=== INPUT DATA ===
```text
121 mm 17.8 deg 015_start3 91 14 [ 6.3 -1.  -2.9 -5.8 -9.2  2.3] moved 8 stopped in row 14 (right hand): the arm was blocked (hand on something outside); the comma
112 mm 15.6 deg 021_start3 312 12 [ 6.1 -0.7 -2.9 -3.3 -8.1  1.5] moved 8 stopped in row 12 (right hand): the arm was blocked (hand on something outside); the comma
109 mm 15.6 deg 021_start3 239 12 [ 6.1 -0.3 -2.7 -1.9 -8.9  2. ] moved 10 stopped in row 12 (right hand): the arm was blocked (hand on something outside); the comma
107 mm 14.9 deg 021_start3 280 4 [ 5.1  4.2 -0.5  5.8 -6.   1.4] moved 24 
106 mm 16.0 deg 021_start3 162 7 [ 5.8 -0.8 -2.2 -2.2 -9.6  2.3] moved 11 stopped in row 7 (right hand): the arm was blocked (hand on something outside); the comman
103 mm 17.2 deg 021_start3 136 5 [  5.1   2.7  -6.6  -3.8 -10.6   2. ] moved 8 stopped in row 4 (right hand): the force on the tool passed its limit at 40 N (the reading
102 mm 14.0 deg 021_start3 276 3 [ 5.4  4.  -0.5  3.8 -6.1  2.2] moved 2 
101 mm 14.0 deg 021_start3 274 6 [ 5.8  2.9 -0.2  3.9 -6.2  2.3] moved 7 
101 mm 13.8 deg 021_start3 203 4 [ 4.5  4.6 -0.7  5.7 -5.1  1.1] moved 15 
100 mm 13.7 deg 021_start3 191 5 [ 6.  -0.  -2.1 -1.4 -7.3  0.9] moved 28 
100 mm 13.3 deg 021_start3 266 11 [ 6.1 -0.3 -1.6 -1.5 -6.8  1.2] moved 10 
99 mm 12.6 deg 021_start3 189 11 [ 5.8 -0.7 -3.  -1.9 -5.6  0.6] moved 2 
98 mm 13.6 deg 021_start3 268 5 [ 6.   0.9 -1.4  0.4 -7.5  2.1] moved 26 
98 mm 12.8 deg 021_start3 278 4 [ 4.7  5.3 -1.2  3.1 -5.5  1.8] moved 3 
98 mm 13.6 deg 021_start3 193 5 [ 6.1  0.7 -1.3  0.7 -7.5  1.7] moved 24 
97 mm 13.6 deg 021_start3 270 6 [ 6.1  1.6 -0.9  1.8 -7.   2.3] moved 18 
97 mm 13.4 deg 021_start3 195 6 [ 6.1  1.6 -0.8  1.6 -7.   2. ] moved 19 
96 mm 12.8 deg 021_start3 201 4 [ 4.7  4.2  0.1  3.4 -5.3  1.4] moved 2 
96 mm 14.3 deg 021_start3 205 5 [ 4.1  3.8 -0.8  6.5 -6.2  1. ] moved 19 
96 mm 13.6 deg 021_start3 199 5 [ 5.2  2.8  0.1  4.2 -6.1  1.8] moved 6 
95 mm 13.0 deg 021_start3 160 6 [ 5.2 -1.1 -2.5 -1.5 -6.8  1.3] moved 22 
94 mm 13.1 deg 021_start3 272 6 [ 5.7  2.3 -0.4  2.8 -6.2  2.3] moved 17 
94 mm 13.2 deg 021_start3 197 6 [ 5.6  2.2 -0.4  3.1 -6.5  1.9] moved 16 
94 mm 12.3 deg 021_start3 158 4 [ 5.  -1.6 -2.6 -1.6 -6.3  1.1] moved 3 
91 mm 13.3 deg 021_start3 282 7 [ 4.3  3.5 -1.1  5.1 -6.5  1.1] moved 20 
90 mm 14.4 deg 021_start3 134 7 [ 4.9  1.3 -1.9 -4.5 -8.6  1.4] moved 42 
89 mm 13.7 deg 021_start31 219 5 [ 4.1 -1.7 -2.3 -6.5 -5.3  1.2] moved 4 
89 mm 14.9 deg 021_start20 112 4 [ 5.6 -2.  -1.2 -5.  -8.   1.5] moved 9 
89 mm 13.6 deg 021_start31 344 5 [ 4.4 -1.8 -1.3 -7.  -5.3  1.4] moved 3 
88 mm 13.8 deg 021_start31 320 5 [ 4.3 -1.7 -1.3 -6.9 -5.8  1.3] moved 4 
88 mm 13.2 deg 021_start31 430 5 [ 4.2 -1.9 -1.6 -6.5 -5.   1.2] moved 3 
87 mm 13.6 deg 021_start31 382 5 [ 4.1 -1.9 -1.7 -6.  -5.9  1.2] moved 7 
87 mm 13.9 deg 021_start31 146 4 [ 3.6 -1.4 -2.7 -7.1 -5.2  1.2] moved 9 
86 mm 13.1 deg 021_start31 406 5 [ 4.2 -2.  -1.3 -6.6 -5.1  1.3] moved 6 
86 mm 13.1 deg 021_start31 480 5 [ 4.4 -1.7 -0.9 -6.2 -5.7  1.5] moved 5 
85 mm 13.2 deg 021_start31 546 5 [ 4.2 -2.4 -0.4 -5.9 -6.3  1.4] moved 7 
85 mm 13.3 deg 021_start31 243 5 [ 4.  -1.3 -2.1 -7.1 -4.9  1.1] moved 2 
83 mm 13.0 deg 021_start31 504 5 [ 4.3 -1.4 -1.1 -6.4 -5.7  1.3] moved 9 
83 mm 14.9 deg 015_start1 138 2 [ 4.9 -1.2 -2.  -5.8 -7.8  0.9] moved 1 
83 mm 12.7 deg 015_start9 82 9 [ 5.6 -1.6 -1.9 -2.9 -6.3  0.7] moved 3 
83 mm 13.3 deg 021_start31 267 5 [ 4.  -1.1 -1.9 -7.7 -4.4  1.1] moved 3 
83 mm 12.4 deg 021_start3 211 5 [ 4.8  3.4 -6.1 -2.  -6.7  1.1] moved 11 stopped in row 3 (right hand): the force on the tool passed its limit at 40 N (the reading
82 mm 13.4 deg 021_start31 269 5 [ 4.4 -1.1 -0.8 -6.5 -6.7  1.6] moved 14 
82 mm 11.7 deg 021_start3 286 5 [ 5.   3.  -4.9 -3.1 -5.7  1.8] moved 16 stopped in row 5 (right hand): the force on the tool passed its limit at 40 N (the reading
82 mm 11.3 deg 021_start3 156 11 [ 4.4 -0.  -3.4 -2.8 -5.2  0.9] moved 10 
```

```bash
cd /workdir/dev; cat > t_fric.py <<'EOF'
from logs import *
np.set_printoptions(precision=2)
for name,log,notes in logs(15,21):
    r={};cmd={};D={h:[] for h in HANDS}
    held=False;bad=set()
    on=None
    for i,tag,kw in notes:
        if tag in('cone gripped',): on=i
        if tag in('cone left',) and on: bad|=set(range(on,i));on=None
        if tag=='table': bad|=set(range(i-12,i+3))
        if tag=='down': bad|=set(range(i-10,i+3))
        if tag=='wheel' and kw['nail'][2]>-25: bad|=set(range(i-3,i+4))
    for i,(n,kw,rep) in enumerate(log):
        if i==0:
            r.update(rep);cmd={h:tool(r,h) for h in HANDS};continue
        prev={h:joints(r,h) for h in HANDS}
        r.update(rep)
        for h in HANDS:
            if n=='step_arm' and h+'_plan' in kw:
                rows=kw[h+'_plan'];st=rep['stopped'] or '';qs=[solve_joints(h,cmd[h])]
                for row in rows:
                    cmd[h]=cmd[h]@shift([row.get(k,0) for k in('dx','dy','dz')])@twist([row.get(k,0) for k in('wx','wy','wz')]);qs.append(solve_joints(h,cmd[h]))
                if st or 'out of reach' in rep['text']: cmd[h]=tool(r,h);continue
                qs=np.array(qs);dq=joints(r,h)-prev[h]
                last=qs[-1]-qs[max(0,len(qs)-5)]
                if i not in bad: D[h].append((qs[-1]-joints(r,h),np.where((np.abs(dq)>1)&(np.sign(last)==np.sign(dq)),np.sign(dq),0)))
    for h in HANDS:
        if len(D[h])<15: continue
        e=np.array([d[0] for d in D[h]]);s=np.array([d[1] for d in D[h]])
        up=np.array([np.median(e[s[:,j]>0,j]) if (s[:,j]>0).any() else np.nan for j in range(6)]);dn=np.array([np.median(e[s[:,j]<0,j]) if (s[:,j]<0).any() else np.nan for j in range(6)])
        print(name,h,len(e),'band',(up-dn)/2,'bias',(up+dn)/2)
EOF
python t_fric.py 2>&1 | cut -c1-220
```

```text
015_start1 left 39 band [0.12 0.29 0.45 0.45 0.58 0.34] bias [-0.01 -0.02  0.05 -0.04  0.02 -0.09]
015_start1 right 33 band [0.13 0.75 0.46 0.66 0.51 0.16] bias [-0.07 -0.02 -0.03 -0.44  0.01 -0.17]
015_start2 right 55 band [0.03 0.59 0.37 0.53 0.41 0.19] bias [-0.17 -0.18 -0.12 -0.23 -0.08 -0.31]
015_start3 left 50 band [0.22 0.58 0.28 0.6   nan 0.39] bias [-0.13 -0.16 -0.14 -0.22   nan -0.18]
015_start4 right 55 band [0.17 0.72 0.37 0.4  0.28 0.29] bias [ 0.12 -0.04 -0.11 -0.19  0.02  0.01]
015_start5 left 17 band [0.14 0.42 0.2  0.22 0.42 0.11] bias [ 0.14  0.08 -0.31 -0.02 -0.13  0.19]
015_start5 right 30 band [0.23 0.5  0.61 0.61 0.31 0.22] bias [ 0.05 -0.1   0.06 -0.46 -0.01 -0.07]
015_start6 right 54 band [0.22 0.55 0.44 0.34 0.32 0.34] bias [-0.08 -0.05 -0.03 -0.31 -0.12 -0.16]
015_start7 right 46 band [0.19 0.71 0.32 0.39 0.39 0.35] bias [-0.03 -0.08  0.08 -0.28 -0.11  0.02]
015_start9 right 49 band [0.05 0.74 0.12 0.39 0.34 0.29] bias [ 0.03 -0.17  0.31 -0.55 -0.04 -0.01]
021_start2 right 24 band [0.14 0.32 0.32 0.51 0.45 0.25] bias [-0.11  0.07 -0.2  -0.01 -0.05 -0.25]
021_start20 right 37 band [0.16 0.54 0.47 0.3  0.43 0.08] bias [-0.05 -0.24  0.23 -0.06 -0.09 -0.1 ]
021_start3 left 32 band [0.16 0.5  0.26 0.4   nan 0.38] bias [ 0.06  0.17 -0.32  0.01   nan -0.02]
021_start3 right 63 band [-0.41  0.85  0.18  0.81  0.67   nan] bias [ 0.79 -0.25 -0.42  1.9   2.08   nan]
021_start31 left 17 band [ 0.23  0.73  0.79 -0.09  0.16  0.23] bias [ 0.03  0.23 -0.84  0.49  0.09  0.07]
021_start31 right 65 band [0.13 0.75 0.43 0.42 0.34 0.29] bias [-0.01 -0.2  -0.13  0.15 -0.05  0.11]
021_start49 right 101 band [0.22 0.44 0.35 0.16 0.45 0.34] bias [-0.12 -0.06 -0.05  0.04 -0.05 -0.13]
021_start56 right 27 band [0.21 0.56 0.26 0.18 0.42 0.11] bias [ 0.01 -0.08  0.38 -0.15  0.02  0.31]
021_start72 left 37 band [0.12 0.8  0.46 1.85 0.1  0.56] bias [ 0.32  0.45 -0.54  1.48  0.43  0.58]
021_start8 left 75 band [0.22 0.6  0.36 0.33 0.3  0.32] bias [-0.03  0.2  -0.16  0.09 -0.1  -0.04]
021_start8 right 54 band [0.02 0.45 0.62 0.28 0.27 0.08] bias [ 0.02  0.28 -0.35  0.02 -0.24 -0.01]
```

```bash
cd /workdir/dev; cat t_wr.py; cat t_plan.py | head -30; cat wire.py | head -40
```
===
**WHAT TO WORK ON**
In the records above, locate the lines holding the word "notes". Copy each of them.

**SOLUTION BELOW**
for name,log,notes in logs(15,21):
    for i,tag,kw in notes:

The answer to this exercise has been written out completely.